Я пожала плечами. Букет в моей руке отчаянно благоухал – так бывает всегда, когда нежные цветы увядают. Словно они торопятся отдать миру всю свою мудрость и радость жизни, пока их не коснулся тлен. Даже голова кружилась от этой прощальной сладости, но впереди уже маячила спасительная аллейка.
– Что рассказать, Стив? Он был обыкновенным. В меру религиозным, в меру хозяйственным, в меру… – Хотела сказать «любящим», но поняла вдруг, что любил-то он как раз без меры. – Он был обыкновенным. Даже не знаю – может, все дети говорят так о своих родителях? Но мне приятно, что ты считаешь важным поклониться его могиле. Действительно приятно… – Я свернула с аллейки на тропинку, утопающую в зелени. Сердце замирало, пропуская удары, но осталось совсем немного. – Если захочешь, мы обязательно навестим его. Только не сегодня, хорошо?

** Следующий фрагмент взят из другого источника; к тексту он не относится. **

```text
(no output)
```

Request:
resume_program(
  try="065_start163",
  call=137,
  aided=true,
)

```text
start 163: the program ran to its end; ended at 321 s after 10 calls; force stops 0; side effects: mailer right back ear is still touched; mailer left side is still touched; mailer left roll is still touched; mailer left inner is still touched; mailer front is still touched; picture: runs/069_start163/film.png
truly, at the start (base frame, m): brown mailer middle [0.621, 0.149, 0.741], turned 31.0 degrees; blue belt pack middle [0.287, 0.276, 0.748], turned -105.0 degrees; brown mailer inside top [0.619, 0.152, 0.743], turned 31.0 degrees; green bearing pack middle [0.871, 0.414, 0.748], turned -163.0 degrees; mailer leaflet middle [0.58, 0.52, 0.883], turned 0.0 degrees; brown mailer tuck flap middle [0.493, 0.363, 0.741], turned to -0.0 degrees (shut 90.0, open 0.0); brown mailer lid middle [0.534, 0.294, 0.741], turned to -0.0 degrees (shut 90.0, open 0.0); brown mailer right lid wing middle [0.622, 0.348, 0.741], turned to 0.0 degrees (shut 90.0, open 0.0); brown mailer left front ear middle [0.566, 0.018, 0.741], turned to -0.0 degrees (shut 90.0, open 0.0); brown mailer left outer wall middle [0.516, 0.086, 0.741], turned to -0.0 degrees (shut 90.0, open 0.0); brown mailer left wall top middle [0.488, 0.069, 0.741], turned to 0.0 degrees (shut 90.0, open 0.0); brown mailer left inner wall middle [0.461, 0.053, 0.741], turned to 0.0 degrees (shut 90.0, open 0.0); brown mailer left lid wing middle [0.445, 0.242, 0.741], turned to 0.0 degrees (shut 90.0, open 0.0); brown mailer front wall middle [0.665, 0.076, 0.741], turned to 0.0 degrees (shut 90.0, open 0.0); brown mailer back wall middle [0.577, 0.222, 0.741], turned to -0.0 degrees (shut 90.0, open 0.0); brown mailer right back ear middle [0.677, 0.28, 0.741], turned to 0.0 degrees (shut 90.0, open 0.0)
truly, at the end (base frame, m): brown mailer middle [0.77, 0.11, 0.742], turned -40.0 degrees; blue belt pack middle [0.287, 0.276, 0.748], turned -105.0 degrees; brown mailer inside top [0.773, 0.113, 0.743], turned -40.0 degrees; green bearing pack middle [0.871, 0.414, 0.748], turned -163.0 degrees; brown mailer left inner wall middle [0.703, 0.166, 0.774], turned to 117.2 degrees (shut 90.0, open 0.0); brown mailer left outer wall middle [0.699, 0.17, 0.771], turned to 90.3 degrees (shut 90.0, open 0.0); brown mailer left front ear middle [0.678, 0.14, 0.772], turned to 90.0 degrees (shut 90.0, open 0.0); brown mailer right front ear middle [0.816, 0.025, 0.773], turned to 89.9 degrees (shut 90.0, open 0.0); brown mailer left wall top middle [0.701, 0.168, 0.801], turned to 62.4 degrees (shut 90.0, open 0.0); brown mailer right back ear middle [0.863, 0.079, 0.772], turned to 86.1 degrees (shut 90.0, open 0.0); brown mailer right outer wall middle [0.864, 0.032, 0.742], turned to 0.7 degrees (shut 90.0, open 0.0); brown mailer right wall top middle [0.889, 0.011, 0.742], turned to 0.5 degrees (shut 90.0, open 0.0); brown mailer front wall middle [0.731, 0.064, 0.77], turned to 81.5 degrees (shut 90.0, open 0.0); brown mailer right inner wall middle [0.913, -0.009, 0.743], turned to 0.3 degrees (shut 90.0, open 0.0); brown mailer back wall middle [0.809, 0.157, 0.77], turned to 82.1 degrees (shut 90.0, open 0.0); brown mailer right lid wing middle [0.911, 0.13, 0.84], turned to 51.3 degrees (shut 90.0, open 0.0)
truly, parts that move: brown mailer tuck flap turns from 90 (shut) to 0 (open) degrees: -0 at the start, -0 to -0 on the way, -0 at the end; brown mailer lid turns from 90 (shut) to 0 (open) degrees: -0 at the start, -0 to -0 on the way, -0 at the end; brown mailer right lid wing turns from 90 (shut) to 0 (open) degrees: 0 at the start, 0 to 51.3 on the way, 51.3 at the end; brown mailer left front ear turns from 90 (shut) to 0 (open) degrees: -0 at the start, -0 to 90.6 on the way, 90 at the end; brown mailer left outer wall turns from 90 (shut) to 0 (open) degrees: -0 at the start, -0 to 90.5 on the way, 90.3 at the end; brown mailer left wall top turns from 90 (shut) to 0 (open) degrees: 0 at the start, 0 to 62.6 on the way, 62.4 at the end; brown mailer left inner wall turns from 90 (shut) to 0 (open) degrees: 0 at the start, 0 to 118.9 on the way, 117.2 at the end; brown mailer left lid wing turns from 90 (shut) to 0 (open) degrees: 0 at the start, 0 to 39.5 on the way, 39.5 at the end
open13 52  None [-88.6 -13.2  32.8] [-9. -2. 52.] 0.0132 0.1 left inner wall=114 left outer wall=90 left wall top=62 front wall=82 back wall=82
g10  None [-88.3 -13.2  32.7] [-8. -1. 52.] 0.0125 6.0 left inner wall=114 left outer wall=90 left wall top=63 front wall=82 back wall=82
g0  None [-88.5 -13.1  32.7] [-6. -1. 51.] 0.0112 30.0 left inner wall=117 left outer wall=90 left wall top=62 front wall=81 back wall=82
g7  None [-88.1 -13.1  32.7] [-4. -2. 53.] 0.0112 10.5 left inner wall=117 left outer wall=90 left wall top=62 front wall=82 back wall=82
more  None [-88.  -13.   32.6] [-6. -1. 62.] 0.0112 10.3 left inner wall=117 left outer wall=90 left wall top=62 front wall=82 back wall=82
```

– Но… Что ты хочешь этим сказать?
Он замер шагах в пяти позади меня, потому что и сам всё понял. Понял вдруг. Понял внезапно, как гром среди ясного неба. Понял, но не может… не хочет признать.
– Мы пришли, Стив. – Я не смела поднять глаза. – Видишь, в её маленьком саду уже второй год растёт жасмин, как я и писала тебе в тех письмах…
Стив медленно подошёл и замер, глядя и на табличку с золочёными буквами. Трясущиеся пальцы робко перебирали ветви молодого жасминового куста, словно это были локоны любимой женщины, плечи оседали, как если бы Стива растапливало что-то изнутри, наваливалось на него непосильным грузом.
– Странно… – тихо обронил он, и я ужаснулась – голос его стал вдруг прерывистым, по-настоящему стариковским, – в Эль-Монто жасмин уже три дня как расцвёл, а здесь – только набирает бутоны…
– Почти двести километров, Стив, может поэтому?.. – Мне срочно нужно было сказать какую-то глупость, ерунду или деловую информацию, чтобы не дрожал подбородок, чтобы не свербило в носу, и не щипало глаза. – Примерно через неделю и у нас зацветёт. Возьми пока это… – Я протянула ему увядший уже букет. – Прости, Стив. Прости…
Он кивнул, взял цветы. Аккуратно расстелил их у подножия камня.
– Я вернулся, Кейти… – Слёзы его, горе его были тихими, почти незаметными, но при взгляде на них внутри у меня всё переворачивалось от боли. – Видишь ли ты меня, родная? Слышишь ли? – И вдруг упал на колени, приник лбом к мраморным стопам ангела, сидящего на надгробии. – Я у твоих ног, родная… Кейти, как же это… Ведь я вернулся… видишь, милая, я вернулся…
Я не выдержала, заплакала, уткнувшись лицом в пахнущие жасмином ладони. О Боже, помоги ему, укрепи его! Нет в мире вины, которая не искупилась бы такой любовью, как нет и сердца, способного выдержать такую боль… Накажи меня, Господи, ибо я согрешила, но помоги ему! Укрепи его, Господи!
***
Мы медленно, очень медленно шли обратно. В полном молчании. Стив сильно вспотел, но словно не замечал этого, а я не решалась напомнить ему, что плащ можно снять… Наконец, он кивнул своим мыслям, повернул ко мне голову, но взгляд по-прежнему смотрел в пустоту:
– К чему лишние слова, правда Теа? Я тебя понял. Сегодня в три пополудни обратный экспресс на Эль-Монте, а до этого я, пожалуй, пройдусь по Бродвею, вспомню былое… Но ты не будешь против, если я приеду сюда ещё, когда жасмин всё-таки расцветёт? Понимаешь, она писала, что всегда ждала меня именно в эти дни…
И вдруг осёкся. Ну конечно вспомнил, что на самом деле те письма писала я! Оступился слегка, покачнулся, но предупреждающе вскинул руку, не давая мне подхватить его под локоть.
– Не переживай, Теа. Я справлюсь, вот только… – сойдя с аллеи, бессильно привалился к одному из из надгробий, – только отдохну немного.